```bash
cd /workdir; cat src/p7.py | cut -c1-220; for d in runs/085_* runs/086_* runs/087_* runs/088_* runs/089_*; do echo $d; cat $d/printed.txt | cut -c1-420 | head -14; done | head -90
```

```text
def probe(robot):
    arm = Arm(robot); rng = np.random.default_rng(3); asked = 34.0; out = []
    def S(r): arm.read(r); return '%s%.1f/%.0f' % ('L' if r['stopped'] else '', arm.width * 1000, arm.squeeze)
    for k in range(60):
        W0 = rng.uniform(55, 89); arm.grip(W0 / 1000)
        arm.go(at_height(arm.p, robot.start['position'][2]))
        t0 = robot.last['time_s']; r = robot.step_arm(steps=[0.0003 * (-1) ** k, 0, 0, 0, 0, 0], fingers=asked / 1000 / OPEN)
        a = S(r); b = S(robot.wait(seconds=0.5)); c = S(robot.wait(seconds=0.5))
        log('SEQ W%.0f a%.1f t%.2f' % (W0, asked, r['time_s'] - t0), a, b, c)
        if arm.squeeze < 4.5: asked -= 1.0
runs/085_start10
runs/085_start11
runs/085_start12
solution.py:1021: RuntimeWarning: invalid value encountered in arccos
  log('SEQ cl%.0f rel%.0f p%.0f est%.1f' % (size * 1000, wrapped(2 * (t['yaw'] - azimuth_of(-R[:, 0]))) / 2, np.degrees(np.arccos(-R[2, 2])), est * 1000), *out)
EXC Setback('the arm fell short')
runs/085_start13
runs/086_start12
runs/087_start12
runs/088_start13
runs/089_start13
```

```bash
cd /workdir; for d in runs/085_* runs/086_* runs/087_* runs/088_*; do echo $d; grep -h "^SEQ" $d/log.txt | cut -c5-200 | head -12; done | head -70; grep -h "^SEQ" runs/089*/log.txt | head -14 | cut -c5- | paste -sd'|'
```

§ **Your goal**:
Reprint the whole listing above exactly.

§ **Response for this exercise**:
```bash
cd /workdir; cat src/p7.py | cut -c1-220; for d in runs/085_* runs/086_* runs/087_* runs/088_* runs/089_*; do echo $d; cat $d/printed.txt | cut -c1-420 | head -14; done | head -90
```

```text
def probe(robot):
    arm = Arm(robot); rng = np.random.default_rng(3); asked = 34.0; out = []
    def S(r): arm.read(r); return '%s%.1f/%.0f' % ('L' if r['stopped'] else '', arm.width * 1000, arm.squeeze)
    for k in range(60):
        W0 = rng.uniform(55, 89); arm.grip(W0 / 1000)
        arm.go(at_height(arm.p, robot.start['position'][2]))
        t0 = robot.last['time_s']; r = robot.step_arm(steps=[0.0003 * (-1) ** k, 0, 0, 0, 0, 0], fingers=asked / 1000 / OPEN)
        a = S(r); b = S(robot.wait(seconds=0.5)); c = S(robot.wait(seconds=0.5))
        log('SEQ W%.0f a%.1f t%.2f' % (W0, asked, r['time_s'] - t0), a, b, c)
        if arm.squeeze < 4.5: asked -= 1.0
runs/085_start10
runs/085_start11
runs/085_start12
solution.py:1021: RuntimeWarning: invalid value encountered in arccos
  log('SEQ cl%.0f rel%.0f p%.0f est%.1f' % (size * 1000, wrapped(2 * (t['yaw'] - azimuth_of(-R[:, 0]))) / 2, np.degrees(np.arccos(-R[2, 2])), est * 1000), *out)
EXC Setback('the arm fell short')
runs/085_start13
runs/086_start12
runs/087_start12
runs/088_start13
runs/089_start13
```

```bash
cd /workdir; for d in runs/085_* runs/086_* runs/087_* runs/088_*; do echo $d; grep -h "^SEQ" $d/log.txt | cut -c5-200 | head -12; done | head -70; grep -h "^SEQ" runs/089*/log.txt | head -14 | cut -c5- | paste -sd'|'
```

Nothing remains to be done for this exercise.